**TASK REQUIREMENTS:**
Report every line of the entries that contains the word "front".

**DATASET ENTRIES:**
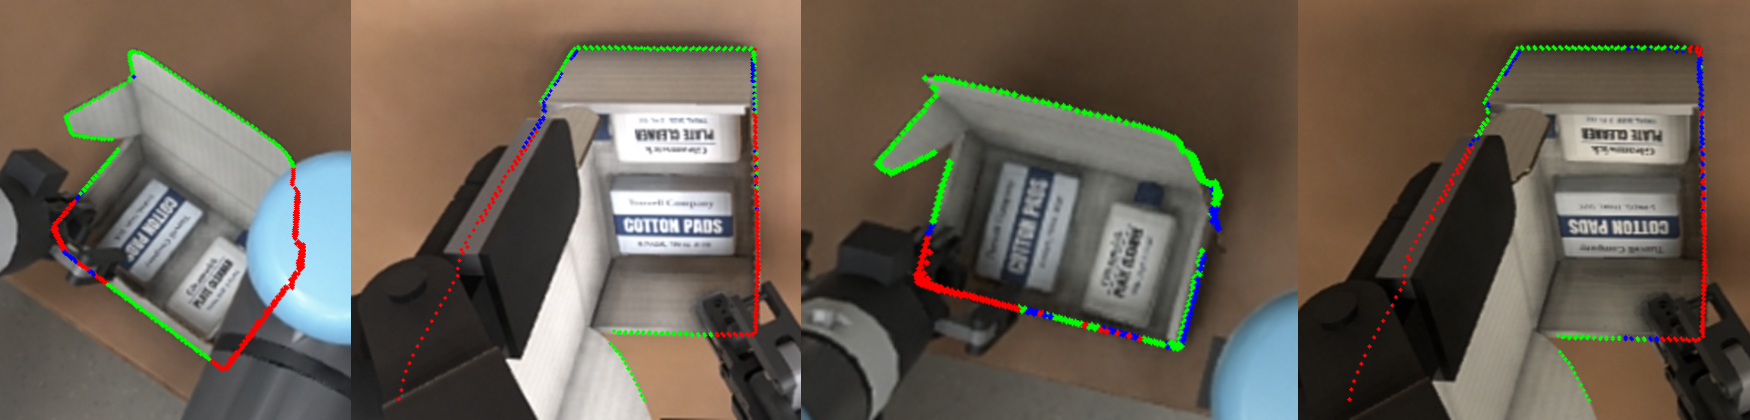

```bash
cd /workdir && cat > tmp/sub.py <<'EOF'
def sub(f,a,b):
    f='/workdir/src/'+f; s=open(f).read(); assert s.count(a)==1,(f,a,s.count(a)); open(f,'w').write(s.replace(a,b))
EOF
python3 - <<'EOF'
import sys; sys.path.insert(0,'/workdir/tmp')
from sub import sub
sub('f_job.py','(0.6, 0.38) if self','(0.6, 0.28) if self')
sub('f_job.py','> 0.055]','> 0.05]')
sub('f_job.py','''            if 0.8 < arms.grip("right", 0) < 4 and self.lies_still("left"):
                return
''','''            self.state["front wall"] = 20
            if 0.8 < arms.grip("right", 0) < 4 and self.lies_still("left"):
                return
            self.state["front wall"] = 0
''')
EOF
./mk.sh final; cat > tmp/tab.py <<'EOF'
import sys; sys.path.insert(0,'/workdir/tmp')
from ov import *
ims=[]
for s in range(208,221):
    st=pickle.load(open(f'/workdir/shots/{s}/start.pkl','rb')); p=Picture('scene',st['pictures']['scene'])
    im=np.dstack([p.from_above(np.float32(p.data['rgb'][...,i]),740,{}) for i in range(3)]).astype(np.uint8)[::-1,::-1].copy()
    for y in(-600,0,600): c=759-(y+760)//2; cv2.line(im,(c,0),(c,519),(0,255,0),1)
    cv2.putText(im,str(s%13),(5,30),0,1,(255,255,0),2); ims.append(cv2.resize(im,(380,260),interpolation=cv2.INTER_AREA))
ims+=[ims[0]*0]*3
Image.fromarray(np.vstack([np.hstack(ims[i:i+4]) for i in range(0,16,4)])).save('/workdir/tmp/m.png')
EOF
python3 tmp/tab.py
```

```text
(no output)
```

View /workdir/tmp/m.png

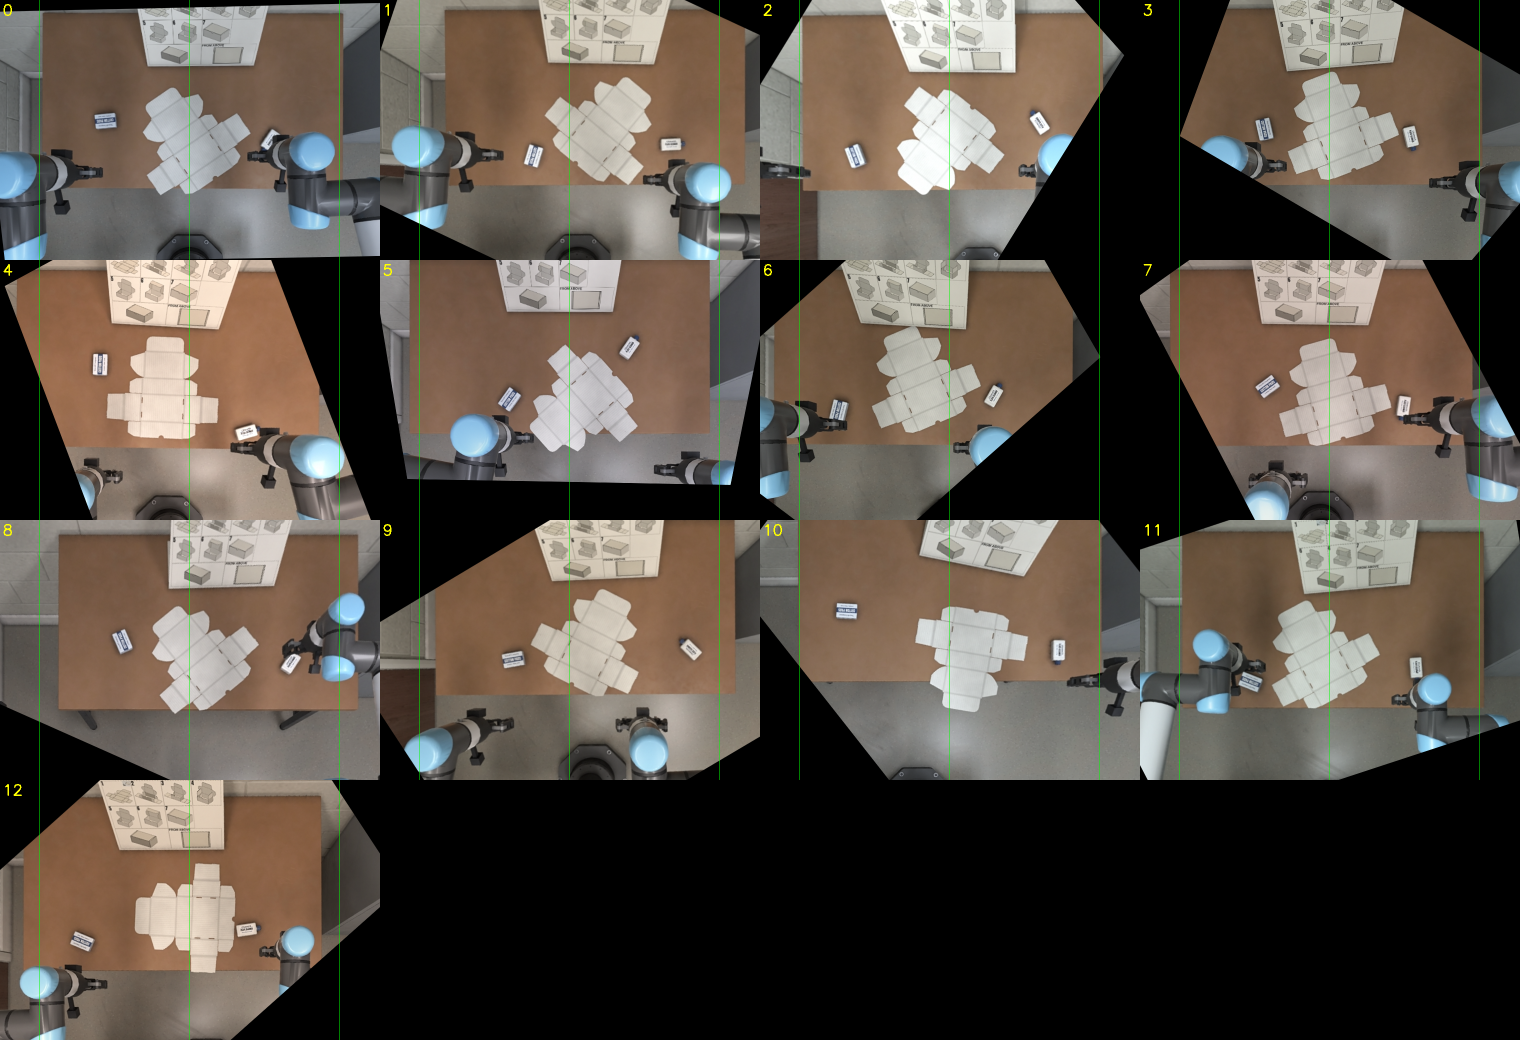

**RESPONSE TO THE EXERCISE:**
''','''            self.state["front wall"] = 20
            self.state["front wall"] = 0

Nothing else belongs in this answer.